Turns out that wasn’t a one-off. There’s been reporting this week on internal documents from Specsavers, OPSM and Bailey Nelson, and it is grim reading if you care about the difference between a health appointment and a sales funnel. Optometrists told to hit conversion targets. Pay threatened if glasses didn’t sell. Staff instructed not to book clinical tests during “black-out periods” when the sales numbers mattered more. One optometrist ignored the memo, ran extra tests anyway, and found an unruptured brain aneurysm in a patient who had surgery the following week. That’s not a hypothetical about what corporatisation could do. That’s what it’s already doing, averted by one person deciding to do their job properly against instructions.

I want to be careful here, because “corporate bad, small business good” is the kind of tidy story that falls apart the second you look for exceptions, and there are plenty of exceptions in the comments under this story. People who’ve had lovely experiences at Specsavers. People who’ve found the “independent” down the road is really just a former chain optometrist running the same upsell playbook with better margins. Word of mouth still counts for something. So does luck.

But the structural point holds regardless of individual good eggs: when a health professional’s pay is tied to how many frames they sell, you’ve built a conflict of interest into the job description. One commenter put it plainly, that Medicare doesn’t pay optometrists enough for their time, so the business has to make its money on eyewear, and the optometrist becomes the delivery mechanism for that. It’s not really a story about greedy individuals. It’s a story about a funding model that quietly turned a health check into a retail transaction, then got surprised when it started behaving like one.
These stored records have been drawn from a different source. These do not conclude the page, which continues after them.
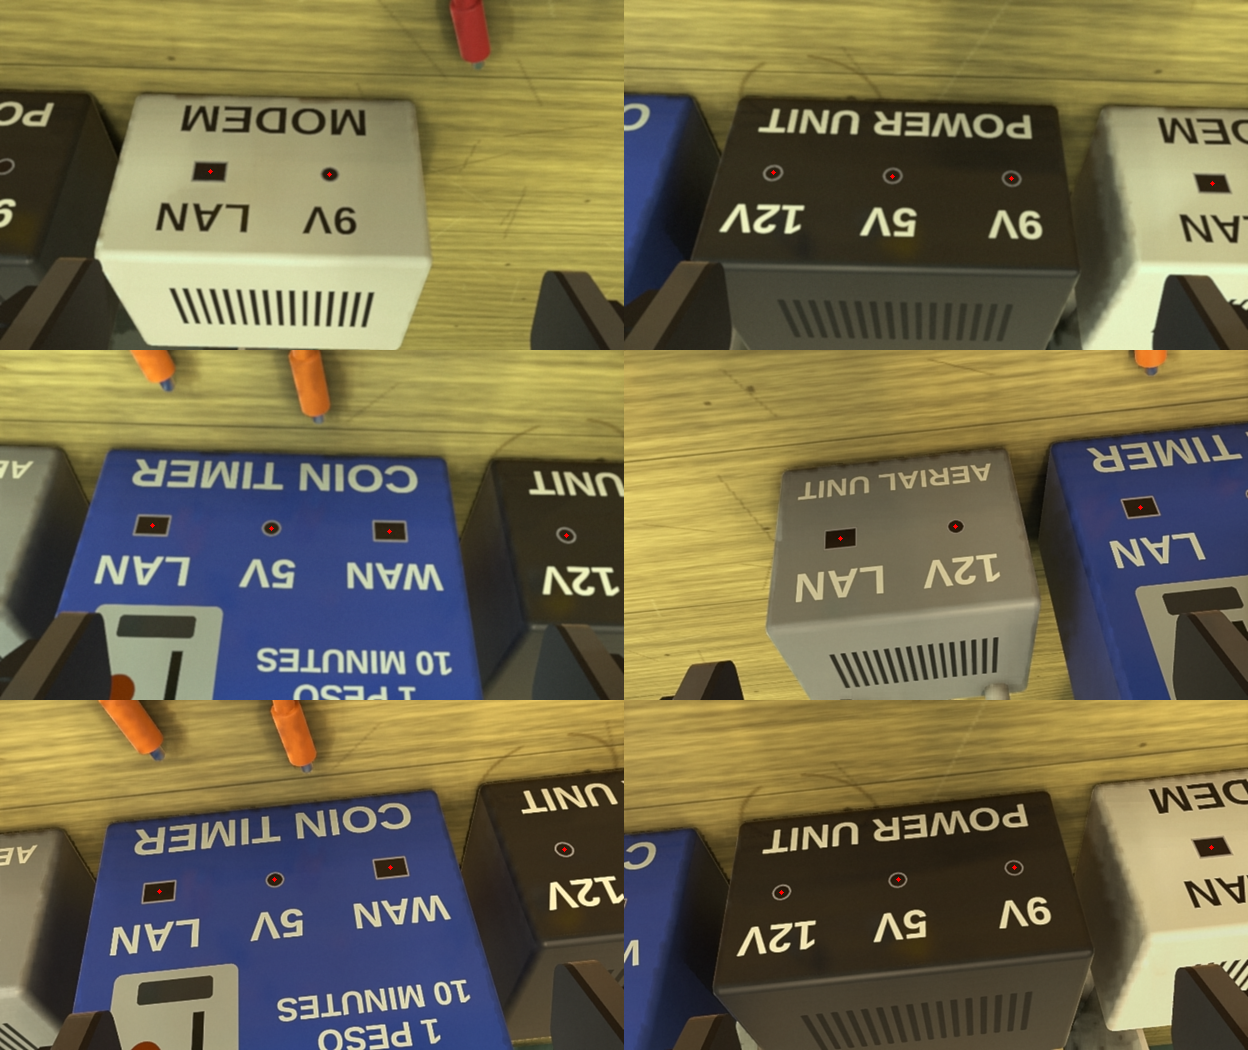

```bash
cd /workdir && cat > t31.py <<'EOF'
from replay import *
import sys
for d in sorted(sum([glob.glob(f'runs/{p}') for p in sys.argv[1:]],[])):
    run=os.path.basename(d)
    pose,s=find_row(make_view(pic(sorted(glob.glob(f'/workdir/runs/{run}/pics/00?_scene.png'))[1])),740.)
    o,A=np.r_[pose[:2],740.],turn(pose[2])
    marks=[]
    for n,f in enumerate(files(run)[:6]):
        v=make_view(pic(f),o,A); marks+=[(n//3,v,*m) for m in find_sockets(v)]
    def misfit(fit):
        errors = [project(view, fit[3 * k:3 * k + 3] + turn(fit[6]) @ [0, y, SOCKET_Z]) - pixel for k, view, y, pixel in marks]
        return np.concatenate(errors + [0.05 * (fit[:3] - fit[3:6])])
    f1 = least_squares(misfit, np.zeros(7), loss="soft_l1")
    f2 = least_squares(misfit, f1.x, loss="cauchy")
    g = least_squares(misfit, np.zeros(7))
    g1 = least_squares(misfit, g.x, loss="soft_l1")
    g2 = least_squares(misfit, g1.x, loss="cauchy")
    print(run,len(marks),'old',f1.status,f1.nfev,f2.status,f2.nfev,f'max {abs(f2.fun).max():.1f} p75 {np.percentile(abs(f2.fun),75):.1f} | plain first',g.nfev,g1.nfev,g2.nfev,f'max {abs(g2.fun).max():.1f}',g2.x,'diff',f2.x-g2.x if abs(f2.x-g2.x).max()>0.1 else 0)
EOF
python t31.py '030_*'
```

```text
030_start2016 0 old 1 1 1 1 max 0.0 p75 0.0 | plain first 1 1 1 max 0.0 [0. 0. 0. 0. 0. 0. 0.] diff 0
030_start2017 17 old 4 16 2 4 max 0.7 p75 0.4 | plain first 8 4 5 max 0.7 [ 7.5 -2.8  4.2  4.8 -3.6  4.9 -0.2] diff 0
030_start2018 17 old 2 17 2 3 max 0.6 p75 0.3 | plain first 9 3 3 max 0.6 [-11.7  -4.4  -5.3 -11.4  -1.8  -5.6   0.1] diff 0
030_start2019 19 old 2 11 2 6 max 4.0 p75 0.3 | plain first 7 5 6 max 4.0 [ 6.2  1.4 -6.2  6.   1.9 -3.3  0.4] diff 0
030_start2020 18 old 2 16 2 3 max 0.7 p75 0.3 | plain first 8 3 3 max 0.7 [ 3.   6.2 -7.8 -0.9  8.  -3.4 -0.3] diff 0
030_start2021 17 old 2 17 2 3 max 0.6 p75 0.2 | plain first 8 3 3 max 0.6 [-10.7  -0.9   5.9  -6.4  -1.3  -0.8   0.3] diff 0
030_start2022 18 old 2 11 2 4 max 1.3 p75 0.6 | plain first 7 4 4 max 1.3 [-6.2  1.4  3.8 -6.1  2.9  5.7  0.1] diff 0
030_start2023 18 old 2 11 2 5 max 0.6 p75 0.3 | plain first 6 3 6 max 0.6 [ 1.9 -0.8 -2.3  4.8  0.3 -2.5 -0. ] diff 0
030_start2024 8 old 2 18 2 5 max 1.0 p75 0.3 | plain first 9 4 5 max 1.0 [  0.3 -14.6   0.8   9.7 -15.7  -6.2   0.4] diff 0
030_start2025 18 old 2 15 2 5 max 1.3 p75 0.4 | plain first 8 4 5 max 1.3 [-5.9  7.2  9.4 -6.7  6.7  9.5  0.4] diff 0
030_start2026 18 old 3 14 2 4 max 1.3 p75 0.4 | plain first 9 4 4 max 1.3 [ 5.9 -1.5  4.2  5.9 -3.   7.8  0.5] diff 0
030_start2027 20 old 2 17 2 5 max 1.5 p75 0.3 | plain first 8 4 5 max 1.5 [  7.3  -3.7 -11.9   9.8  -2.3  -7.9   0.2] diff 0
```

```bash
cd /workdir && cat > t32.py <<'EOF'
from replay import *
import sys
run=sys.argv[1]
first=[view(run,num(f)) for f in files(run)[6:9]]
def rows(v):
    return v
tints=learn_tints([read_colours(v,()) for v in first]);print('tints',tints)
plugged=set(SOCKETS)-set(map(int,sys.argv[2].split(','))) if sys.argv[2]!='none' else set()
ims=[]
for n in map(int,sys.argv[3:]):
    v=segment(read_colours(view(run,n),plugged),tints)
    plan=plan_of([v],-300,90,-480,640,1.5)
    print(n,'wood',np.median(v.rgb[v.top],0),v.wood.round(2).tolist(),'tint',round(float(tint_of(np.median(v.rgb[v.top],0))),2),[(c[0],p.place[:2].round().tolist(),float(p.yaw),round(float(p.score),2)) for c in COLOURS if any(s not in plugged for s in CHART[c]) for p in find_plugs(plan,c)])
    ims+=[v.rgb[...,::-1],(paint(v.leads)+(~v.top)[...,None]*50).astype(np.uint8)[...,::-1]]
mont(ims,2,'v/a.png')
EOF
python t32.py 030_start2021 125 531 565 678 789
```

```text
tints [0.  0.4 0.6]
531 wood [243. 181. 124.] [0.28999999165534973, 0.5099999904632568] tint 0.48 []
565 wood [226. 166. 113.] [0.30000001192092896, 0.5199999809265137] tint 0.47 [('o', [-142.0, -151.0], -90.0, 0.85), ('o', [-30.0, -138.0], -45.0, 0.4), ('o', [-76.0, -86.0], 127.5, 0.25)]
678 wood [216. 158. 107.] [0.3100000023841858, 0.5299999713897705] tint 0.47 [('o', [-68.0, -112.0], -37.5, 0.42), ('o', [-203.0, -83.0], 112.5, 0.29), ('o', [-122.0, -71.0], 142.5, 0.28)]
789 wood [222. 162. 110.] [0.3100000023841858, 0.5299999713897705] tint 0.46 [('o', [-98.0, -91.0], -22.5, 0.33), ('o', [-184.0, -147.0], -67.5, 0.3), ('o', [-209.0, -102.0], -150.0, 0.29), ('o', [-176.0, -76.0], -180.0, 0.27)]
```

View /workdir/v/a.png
I think about this in IT terms sometimes, which is probably a professional deformation. We talk a lot about “incentive alignment,” and it’s usually said with a straight face by someone about to misalign incentives spectacularly. KPIs work. That’s the problem. They work exactly as designed, which is why an optometrist gets a call from head office because they scheduled too many time-consuming clinical tests in one day. The system isn’t broken. It’s doing precisely what it was built to do, and the thing it was built to do isn’t “catch the aneurysm.”

My daughter needs glasses, has for a couple of years now, and I’ve noticed myself steering us toward the same small independent place near home without fully articulating why until I read this. Partly habit. Partly a vague, half-formed sense that the bloke there seems to actually enjoy the job, isn’t checking a screen for conversion metrics between patients. I don’t know if that’s evidence of anything, really, one data point dressed up as an instinct. But I trust the instinct more after this week.

The optometrists trying to unionise, over a third of the workforce now apparently, aren’t asking for anything wild. They want to be classified as health professionals rather than general retail staff, which is currently not the case for a job requiring five to seven years of study. It’s a small, unglamorous kind of fix. Reclassify an award. Adjust a Medicare rebate. Not a revolution. But it’s the sort of unglamorous fix that tends to matter more than the ones that make headlines, and it’s the kind of thing that only happens if enough people sign the petition and enough patients start asking, out loud, whether the person testing their eyes is being paid to hurry.

I don’t have a neat ending for this one. The chains aren’t going anywhere, they’re too convenient and too cheap for a lot of people who genuinely can’t afford the alternative, and that tension doesn’t resolve just because I’d prefer it to. But I know where I’m taking my kid’s next eye test, and it isn’t the shopfront with the sale sign in the window.